Abro los ojos, el despertador impertinente quiere hacerse notar, se niega a que lo ignore y yo quisiera estamparlo, no me quiero levantar, cada día me cuesta más levantarme, se está calentito entre las sabanas, tengo tan pocas razones por las que atreverme a sacar un pie de entre ellas y notar el frío que me espera fuera, pero aun así me levanto con la idea de un café que me reconforte, como si un café fuese a ser la solución a mi vida, bueno, al menos durante cinco minutos si que lo es, me gusta tomar la taza entre mis manos y sentir el calor, quiero meterme de nuevo a la cama, pero no, me dirijo a la cocina, pongo agua a calentar para el te que me llevo a la oficina en el termo, siempre se me consume el agua, oigo como burbujea pero no me muevo y se que se está consumiendo, me acerco, echo más agua y espero…
Elegir la ropa que voy a llevar no suele ser un trabajo costoso, pero no quiero quitarme el pijama, se enreda entre mis brazos y mis piernas, se niega a ser desplazado a la percha de detrás de la puerta del baño. Sesión de maquillaje, a ciertas edades no puedes permitirte salir a la calle con la cara lavada y menos aun cuando el tono de tu piel es traslucido y todo el mundo te pregunta si estás enferma (si, me estoy muriendo por dentro, desapareciendo de dentro afuera, me gustaría gritarles) por suerte en 5 minutos he solucionado ese problema.

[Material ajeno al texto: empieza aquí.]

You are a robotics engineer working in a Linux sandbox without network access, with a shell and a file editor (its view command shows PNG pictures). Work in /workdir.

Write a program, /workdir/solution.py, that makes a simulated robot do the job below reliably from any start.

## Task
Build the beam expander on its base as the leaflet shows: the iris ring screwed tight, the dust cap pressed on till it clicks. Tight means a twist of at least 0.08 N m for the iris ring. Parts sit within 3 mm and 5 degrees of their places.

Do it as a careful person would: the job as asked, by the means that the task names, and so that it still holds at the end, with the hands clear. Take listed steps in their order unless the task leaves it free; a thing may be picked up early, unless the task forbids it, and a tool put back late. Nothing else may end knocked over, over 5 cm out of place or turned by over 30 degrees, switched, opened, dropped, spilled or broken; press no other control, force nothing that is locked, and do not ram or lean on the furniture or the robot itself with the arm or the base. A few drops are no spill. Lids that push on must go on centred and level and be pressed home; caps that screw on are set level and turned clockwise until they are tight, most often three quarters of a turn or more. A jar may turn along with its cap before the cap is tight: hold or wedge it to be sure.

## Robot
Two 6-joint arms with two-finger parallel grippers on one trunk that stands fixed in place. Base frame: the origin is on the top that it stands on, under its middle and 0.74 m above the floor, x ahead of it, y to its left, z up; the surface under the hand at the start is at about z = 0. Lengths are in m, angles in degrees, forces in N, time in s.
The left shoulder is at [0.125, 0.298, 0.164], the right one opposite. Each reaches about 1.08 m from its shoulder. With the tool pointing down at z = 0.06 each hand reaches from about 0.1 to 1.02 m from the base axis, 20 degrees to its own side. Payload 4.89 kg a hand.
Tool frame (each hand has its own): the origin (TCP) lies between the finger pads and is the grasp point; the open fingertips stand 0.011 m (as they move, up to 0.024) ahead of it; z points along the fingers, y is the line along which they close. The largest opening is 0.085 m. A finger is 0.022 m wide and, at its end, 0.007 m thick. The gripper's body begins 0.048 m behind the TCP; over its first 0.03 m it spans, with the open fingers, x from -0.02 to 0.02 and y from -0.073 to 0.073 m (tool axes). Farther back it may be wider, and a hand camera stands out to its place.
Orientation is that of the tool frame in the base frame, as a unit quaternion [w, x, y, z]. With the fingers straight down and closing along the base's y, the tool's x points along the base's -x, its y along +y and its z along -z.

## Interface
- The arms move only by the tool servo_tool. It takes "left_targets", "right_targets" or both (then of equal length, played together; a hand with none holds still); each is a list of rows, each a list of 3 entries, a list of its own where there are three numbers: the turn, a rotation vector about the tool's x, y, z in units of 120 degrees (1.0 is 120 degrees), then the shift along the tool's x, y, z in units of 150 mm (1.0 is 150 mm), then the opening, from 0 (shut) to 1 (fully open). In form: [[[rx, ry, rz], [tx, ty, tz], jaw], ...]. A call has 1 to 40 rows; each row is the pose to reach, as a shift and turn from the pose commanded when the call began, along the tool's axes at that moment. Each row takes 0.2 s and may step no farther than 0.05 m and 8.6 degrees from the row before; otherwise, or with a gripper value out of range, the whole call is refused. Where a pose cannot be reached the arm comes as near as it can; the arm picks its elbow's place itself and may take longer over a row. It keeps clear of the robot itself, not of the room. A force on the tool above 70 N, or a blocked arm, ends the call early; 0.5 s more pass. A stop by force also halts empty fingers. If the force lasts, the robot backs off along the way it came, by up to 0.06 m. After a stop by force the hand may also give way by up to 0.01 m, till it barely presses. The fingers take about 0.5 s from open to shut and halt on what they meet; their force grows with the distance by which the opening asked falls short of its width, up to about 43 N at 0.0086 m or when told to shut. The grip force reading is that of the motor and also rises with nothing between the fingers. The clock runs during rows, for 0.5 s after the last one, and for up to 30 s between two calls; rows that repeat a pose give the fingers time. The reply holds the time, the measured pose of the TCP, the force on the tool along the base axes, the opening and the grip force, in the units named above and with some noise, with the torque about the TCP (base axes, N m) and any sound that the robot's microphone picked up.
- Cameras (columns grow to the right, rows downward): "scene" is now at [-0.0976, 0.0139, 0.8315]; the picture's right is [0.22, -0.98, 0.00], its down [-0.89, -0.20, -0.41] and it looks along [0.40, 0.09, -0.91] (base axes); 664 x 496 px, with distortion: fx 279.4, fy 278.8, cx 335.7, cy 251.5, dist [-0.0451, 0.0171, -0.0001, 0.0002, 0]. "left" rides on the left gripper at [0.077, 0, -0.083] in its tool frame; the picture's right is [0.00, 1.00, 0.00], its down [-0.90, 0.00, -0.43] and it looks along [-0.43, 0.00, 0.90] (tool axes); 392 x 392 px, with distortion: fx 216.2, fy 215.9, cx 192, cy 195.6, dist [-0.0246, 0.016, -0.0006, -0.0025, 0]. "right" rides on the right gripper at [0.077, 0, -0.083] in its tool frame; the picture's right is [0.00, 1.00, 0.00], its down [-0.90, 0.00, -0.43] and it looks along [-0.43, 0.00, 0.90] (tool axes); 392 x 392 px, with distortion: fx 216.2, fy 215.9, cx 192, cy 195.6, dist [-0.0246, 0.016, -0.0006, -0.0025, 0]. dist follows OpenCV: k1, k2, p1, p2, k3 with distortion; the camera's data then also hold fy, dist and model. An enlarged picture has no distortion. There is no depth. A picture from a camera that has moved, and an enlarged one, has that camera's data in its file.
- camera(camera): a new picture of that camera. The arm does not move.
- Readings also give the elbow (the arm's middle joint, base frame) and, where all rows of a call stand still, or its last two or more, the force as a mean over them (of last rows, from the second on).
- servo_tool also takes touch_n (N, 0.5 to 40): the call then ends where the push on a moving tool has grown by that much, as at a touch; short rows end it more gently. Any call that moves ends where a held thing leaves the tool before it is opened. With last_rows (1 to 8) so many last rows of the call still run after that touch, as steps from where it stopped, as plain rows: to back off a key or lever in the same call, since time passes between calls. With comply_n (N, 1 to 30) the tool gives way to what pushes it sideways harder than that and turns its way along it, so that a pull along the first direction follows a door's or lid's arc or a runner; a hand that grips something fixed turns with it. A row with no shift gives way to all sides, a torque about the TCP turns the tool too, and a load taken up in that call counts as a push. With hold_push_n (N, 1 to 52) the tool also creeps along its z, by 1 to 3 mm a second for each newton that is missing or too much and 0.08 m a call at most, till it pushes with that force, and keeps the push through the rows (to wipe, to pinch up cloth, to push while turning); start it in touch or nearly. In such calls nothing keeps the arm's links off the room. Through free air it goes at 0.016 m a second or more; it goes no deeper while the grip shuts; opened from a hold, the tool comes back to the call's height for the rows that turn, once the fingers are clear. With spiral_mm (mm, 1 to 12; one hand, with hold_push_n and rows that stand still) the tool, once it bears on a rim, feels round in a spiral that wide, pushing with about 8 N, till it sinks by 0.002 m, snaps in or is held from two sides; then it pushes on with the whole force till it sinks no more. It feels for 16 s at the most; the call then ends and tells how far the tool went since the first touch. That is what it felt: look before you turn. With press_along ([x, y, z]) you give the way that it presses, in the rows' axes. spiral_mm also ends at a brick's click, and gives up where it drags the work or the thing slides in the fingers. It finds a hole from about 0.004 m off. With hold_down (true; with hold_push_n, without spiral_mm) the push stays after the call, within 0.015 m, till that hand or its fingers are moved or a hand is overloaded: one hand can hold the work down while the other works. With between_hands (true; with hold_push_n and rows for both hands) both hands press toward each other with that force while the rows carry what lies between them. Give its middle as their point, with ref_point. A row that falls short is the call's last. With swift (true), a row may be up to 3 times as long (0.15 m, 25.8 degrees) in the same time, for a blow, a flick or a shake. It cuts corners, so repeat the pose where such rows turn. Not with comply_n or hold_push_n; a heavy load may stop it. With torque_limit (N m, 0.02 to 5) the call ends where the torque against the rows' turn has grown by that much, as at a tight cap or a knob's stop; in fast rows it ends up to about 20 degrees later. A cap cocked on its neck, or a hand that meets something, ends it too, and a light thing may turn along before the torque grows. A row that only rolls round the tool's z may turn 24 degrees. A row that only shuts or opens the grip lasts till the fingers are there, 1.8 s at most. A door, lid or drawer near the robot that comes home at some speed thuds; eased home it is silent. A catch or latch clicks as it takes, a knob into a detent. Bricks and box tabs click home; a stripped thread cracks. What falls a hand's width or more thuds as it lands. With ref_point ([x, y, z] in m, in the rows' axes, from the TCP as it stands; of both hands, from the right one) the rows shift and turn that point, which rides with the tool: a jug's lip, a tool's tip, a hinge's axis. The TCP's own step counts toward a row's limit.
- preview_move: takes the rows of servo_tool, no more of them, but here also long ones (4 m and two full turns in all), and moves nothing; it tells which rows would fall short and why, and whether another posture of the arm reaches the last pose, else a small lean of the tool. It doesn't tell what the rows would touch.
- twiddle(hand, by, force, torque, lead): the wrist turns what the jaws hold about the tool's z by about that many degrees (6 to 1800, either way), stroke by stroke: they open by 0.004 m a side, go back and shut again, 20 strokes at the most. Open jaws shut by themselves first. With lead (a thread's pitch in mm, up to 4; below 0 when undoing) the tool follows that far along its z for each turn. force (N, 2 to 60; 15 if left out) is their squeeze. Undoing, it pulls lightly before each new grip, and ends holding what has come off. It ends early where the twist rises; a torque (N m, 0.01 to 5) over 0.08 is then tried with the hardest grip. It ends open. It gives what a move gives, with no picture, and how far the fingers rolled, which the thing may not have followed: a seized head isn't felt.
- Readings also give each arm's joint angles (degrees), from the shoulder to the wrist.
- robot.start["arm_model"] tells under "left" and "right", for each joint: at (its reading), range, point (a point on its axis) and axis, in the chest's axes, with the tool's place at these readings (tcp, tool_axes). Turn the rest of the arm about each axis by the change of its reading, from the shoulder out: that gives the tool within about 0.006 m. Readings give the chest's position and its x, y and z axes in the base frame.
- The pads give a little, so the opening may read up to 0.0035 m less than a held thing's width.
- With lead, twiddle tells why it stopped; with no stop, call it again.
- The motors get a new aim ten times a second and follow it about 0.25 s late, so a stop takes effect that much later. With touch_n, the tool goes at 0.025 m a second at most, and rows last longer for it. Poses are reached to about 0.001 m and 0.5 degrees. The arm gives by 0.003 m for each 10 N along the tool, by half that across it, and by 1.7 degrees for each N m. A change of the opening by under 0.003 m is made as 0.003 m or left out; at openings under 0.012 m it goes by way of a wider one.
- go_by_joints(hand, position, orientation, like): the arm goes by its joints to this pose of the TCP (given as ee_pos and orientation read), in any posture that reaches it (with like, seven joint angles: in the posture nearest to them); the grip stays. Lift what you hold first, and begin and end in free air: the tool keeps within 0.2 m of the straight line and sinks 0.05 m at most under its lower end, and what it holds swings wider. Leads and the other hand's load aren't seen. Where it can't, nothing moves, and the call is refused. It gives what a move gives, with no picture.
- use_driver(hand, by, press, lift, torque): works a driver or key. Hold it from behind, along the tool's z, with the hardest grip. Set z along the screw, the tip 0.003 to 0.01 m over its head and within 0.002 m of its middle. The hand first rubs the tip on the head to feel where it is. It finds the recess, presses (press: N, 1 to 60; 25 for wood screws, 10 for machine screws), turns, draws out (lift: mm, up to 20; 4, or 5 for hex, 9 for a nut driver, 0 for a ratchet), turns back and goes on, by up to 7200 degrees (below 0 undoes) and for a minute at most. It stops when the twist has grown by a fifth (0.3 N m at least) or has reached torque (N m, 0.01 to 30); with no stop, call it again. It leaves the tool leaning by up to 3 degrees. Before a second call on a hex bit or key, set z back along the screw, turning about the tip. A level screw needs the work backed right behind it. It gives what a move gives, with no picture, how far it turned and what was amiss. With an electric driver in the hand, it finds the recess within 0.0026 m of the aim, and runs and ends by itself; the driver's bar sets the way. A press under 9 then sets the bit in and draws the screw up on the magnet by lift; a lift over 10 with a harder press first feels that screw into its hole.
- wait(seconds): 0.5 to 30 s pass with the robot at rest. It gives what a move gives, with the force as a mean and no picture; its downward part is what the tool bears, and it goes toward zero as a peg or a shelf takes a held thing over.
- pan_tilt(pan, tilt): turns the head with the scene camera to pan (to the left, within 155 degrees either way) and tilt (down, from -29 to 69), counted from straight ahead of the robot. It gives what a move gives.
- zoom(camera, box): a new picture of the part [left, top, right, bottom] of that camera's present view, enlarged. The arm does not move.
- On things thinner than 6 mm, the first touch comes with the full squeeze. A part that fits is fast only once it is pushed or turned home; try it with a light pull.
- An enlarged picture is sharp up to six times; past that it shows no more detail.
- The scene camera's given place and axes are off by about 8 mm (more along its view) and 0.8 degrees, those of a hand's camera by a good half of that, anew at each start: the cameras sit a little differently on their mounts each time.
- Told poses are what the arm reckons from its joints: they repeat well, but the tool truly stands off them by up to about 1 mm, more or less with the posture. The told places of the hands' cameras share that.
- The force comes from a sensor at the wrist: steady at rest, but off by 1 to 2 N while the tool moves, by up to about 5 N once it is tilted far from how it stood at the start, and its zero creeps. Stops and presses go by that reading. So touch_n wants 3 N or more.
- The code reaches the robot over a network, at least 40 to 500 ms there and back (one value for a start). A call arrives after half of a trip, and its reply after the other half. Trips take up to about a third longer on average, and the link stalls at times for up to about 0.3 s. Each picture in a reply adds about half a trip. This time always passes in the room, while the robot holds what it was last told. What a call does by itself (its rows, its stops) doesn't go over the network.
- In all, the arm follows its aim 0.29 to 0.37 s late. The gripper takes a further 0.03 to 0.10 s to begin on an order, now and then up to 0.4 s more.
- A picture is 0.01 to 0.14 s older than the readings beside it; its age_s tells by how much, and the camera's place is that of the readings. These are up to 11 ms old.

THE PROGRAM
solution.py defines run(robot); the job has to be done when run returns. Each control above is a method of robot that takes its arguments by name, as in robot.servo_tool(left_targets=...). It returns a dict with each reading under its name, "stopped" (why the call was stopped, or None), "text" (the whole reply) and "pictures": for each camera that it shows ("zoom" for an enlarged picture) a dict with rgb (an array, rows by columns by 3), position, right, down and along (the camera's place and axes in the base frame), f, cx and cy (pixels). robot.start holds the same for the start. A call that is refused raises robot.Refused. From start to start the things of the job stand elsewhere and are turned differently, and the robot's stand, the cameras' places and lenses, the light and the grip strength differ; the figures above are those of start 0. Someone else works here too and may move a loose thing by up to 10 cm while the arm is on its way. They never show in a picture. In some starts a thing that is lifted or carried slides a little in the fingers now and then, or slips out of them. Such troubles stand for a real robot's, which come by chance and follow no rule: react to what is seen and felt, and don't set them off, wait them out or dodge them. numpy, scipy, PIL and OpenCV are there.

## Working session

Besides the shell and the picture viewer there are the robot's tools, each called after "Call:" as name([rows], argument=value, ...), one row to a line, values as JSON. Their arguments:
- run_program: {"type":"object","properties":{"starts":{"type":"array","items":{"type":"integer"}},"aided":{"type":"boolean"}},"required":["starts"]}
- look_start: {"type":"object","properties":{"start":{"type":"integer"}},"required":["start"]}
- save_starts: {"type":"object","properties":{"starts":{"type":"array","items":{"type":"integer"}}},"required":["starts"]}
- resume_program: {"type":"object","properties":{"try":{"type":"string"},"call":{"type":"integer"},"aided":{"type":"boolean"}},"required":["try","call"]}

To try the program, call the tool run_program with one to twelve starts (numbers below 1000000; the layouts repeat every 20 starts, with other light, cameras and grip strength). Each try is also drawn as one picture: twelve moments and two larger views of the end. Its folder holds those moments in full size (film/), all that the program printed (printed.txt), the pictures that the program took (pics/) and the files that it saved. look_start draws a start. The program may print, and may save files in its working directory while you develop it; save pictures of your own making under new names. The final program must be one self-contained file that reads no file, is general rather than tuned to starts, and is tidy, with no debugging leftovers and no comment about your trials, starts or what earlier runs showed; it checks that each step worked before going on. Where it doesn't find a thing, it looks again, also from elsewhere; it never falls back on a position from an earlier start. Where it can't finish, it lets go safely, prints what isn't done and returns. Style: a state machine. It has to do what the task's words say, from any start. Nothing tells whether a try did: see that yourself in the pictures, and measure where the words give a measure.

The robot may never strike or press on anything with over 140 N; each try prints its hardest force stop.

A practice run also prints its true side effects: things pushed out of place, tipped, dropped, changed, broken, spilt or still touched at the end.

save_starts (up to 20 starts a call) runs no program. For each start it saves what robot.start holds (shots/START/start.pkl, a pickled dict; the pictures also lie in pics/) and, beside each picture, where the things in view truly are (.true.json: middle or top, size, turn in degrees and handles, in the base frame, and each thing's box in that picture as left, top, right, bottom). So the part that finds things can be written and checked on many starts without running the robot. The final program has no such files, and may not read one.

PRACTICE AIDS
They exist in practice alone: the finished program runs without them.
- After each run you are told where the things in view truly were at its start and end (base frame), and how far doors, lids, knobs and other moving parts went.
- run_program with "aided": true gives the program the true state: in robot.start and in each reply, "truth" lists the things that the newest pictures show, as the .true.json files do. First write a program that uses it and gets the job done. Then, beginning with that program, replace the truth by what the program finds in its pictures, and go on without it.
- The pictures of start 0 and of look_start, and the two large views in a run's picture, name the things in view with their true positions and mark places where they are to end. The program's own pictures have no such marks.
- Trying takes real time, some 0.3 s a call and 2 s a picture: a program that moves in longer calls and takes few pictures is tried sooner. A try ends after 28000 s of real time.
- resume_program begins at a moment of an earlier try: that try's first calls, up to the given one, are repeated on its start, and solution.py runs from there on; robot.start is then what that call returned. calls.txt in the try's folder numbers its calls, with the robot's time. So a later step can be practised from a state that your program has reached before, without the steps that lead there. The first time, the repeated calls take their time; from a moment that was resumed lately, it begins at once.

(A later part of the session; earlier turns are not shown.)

Preparo mi bolsa, tomo mi abrigo y salgo de mi hogar, un hogar de una sola persona no puede ser un hogar, bueno, tomo mi abrigo y salgo de mi casa fría, para caminar por una calle aun más fría, mirada al frente, paso decidido, por favor que todos los semáforos estén en verde… llegamos, solo falta tomar el ascensor que me suba al cielo, pero no, solo sube hasta la 4ª planta y ahí me quedo, saco mi ficha, entro por la puerta, doy los buenos día y me siento con mis pensamientos como cada día.











Creo que a todos nos cuesta levantarnos por la mañana. Yo ando buscando un motivo para levantarme cada día o una escusa para no hacerlo pero nunca me decido.
Puede que hoy te hayas quedado en la 4 planta en vez de subir al cielo pero si no lo intentas una vez tras otra nunca encontraras el ascensor mágico que te eleve al séptimo cielo. Así que mañana te toca soportar al despertador impertinente, tomar el café, prepara el te, vestirte, maquillarte y volver a probar. Quizá te sorprendas mañana, quizá…
Levantar por las mañnas es un verdadero coñazo, aunque evidentemente hay epocas mejores y peores, jeje
Yo pruebo todos los dias, hasta ahora con igual resultado, pero descuida que lo sigo intentando.
un besote
Siempre hay un motivo,un aliciente,una pequeña ilusión por la que levantarse cada dia.
Pon tu despertador 5 minutos antes y ya verás como lo encuentras!
Sino sigue con tu paso firme hacia delante sin mirar atrás y mañana o pasado mañana o al otro lo habrá.
Lo sé y lo sabes!!
Ah! y nosotr@s los que a diario o semanalmente estamos contigo,no es suficiente motivo?
Venga que tu puedes Pao!
Como si tú con esa carita necesitaras maquillaje para ir deslumbrando aunque sea de buena mañana!!!
Siempre hay un motivo para levantarse, aunque cueste verlo a esas horas … Es un día más, una oportunidad nueva.